During that time, he said it can be hard for the suspecting spouse not to suddenly slip and utter a threat, or reveal what they're up to, or worse. "Adultery creates a lot of emotions," he said. "There's a lot of bitterness, there's a lot of 9-1-1 calls, there's a lot of issues involved with spousal abuse. And if I feel that the case is too dangerous, I just won't take it."

Lately, the danger has been giving way to just more secrecy with a little help from new Internet businesses that specialize in fostering adultery. "There's a whole new wave of infidelity that's coming," Mitchell said. "There are Web sites that will give alibis, cover up for you, match you up with someone and set up (the whole thing). One in particular, in Canada, has 425,000 members paying $55 a month to commit adultery. They give enough support and backing to make it really tough to catch someone."

The dynamics of adultery also are changing. Whereas half a century ago, men accounted for about 90 percent of all cheating cases, Mitchell's own observations now put that figure at about 60 percent meaning that for every two cases he gets about a suspected cheating husband, he also one about a suspected cheating wife.
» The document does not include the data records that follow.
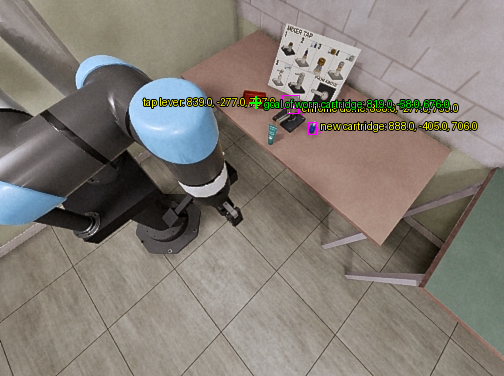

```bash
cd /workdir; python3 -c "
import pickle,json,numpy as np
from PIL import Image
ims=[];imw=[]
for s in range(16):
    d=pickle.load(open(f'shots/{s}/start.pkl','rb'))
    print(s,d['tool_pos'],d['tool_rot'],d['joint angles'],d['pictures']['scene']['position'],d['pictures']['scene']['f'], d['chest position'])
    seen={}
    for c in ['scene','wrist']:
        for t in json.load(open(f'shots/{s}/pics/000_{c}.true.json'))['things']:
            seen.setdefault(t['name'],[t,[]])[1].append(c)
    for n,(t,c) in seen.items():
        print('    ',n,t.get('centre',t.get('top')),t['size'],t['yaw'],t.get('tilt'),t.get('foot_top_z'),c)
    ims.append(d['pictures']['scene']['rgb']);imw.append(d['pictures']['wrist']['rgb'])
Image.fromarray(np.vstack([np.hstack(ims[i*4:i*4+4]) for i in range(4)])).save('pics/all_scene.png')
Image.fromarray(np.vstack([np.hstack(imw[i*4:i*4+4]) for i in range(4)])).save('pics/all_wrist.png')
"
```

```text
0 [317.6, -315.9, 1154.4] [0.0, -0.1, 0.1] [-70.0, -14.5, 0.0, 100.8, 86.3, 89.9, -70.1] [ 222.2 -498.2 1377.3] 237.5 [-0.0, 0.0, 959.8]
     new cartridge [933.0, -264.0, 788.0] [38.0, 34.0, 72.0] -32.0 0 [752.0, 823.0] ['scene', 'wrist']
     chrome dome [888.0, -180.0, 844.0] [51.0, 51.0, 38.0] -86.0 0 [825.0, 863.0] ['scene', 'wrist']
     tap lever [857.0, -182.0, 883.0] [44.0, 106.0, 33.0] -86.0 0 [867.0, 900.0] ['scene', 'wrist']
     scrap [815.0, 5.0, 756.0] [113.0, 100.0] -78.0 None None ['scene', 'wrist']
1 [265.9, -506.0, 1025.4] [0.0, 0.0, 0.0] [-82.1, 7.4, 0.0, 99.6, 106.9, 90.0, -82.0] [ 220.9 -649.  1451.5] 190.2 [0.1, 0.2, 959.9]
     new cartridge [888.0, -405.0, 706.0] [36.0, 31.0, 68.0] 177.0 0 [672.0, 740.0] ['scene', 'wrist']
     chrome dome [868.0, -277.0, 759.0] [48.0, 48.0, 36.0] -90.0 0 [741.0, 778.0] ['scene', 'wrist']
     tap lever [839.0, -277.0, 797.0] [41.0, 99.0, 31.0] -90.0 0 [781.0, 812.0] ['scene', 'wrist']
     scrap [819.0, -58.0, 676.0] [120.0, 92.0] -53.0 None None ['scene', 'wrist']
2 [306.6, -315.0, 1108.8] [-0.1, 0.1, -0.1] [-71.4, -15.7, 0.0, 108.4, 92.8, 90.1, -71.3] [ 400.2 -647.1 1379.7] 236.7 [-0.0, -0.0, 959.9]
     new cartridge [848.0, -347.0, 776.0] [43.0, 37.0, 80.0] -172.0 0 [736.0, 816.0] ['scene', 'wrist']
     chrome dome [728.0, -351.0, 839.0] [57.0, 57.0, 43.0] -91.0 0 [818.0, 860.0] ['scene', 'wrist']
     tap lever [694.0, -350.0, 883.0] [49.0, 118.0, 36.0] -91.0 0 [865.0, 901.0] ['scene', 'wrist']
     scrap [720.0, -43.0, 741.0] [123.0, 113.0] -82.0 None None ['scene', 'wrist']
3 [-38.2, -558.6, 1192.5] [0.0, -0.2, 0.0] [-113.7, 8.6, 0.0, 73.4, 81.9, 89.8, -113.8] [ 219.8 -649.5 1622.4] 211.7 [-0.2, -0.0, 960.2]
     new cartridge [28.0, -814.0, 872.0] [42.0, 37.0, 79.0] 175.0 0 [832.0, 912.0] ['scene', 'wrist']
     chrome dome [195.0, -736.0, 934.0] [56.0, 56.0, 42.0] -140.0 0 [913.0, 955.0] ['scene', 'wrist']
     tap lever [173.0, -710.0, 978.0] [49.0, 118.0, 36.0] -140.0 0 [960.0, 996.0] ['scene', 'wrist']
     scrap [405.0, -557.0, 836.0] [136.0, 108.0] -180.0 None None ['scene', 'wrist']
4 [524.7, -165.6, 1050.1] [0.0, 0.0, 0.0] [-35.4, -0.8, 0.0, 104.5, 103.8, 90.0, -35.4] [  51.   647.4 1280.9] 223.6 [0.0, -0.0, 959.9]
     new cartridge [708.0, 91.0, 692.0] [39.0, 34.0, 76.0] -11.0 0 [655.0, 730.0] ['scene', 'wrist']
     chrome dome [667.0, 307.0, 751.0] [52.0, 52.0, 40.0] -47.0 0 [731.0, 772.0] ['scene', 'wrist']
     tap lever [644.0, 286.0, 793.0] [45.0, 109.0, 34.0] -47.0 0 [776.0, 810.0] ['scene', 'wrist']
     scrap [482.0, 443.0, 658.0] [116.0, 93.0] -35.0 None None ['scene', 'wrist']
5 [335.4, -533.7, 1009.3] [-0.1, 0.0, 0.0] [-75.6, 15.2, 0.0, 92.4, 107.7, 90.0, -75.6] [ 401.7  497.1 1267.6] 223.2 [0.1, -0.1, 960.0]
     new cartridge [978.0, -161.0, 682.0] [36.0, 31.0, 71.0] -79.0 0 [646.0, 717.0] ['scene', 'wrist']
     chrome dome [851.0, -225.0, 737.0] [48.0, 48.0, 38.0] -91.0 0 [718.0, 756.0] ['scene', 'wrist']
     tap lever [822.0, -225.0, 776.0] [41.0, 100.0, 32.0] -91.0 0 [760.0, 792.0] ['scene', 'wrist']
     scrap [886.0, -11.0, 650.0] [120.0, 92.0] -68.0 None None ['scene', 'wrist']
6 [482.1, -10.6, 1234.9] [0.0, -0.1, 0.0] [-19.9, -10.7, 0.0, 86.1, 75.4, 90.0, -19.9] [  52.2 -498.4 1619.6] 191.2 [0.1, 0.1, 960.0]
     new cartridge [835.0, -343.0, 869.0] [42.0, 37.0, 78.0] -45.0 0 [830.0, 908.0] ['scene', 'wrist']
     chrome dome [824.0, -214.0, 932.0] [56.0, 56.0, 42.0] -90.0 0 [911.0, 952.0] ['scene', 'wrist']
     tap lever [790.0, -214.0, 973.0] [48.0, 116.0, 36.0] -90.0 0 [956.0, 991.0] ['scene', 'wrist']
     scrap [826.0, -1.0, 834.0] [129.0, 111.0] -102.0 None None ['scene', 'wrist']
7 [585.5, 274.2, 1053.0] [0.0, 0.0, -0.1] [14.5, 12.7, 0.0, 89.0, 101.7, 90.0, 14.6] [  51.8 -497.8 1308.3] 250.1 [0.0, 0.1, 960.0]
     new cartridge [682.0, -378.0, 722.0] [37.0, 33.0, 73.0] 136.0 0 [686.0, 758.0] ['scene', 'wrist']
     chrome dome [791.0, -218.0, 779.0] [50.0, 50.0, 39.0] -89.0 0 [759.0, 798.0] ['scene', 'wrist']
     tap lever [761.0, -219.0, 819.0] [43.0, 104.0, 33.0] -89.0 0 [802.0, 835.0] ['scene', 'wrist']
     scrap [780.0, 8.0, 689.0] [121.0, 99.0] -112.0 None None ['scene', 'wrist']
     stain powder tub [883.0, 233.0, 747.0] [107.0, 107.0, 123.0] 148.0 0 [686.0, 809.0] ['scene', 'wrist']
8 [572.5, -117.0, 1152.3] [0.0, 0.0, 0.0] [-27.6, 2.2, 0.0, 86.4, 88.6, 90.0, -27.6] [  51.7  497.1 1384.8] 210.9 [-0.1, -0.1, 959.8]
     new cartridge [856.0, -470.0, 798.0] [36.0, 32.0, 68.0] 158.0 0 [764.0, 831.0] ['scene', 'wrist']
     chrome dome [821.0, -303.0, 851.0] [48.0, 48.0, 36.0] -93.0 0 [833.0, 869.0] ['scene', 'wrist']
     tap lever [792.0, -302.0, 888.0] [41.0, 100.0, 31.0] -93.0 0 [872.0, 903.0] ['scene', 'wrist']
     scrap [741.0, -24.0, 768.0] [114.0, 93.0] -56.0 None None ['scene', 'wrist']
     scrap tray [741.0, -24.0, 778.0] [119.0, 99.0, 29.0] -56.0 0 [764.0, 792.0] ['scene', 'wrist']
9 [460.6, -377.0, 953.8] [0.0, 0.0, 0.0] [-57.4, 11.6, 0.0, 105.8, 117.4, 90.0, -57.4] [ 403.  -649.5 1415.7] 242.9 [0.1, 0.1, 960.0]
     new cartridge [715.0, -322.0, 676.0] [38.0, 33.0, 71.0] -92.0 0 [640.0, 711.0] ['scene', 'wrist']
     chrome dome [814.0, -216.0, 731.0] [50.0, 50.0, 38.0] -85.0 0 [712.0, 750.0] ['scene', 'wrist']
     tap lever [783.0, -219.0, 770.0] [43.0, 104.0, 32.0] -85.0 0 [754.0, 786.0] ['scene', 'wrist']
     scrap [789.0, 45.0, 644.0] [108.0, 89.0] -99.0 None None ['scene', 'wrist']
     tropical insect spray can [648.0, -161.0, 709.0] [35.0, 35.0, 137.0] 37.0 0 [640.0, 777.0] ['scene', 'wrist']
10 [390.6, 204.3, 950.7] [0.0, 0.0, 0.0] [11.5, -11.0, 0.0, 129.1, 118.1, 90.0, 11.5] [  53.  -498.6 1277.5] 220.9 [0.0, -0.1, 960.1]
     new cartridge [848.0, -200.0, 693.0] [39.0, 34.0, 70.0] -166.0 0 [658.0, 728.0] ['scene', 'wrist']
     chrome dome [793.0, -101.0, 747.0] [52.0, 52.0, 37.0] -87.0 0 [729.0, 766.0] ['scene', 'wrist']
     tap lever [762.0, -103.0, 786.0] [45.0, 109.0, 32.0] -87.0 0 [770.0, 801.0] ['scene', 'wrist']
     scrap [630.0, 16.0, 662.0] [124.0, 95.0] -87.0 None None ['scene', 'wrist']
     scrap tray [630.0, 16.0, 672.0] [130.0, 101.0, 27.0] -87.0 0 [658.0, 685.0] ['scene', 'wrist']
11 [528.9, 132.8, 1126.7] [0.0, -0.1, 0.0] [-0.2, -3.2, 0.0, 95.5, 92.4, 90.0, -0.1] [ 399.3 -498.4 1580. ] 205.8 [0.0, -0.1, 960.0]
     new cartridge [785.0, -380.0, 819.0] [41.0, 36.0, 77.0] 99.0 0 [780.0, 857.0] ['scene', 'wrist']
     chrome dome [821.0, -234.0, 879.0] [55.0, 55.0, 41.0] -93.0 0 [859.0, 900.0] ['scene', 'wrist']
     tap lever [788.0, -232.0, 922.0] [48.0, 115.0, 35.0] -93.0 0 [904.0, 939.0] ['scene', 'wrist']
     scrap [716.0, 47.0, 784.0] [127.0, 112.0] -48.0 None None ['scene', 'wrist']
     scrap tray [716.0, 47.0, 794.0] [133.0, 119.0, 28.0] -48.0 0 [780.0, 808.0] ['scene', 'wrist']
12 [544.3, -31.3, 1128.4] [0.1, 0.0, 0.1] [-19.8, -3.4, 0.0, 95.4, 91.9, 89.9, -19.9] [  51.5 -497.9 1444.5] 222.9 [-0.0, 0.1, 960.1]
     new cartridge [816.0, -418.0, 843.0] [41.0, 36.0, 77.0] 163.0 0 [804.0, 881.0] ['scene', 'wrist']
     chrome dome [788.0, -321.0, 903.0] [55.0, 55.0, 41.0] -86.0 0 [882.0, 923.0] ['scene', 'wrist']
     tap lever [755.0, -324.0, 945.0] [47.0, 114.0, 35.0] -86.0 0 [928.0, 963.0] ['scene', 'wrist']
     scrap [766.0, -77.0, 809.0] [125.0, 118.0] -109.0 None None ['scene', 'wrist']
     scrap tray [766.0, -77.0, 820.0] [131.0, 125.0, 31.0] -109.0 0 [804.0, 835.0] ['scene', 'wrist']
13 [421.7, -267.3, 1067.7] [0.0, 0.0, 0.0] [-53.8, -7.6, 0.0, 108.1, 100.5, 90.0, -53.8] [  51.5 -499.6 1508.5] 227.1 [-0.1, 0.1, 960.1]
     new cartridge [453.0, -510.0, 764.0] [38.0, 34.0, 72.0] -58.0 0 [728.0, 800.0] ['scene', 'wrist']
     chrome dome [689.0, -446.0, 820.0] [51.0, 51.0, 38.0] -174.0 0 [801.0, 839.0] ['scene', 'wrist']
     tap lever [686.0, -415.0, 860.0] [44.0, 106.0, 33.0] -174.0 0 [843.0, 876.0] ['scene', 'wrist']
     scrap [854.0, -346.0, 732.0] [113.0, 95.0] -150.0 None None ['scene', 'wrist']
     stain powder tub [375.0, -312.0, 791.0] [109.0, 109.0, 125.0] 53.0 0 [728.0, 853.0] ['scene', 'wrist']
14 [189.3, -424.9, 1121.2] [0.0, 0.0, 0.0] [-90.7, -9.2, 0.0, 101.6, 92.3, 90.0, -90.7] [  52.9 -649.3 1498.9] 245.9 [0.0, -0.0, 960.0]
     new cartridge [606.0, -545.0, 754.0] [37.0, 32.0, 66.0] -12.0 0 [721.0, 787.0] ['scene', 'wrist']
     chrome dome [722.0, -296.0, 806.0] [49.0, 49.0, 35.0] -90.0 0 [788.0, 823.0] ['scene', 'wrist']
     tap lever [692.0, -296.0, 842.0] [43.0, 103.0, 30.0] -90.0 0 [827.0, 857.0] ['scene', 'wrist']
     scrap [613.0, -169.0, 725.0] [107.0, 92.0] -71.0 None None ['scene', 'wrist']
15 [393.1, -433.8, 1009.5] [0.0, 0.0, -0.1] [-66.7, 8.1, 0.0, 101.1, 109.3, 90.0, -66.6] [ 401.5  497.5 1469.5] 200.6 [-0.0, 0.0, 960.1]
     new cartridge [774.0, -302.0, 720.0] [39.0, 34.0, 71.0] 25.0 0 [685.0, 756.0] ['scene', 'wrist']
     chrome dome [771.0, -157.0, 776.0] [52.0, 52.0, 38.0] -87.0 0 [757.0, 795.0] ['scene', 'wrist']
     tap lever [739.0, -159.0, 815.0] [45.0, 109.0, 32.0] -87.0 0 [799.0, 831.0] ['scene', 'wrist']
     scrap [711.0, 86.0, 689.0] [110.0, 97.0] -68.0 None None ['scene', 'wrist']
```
"The pendulum is starting to become more equal because of changing factors and dynamics," he said. "You have Internet chat rooms, you have more women in the workplace with access and means, we have more mobility in our society, and there's a frequency of contact now in which people can make it seem like it's business."

But regardless of the means and the efforts to stay hidden, adultery still carries one unchanging constant: two people together. And no matter how well you can gamble as a cheater, Mitchell said suspecting spouses can always get the goods on their partners if they play the right way and employ the right professional. "The analogy I make is 'If your tooth hurts, you probably have a toothache,'" he said. "And the advantage is always with the house."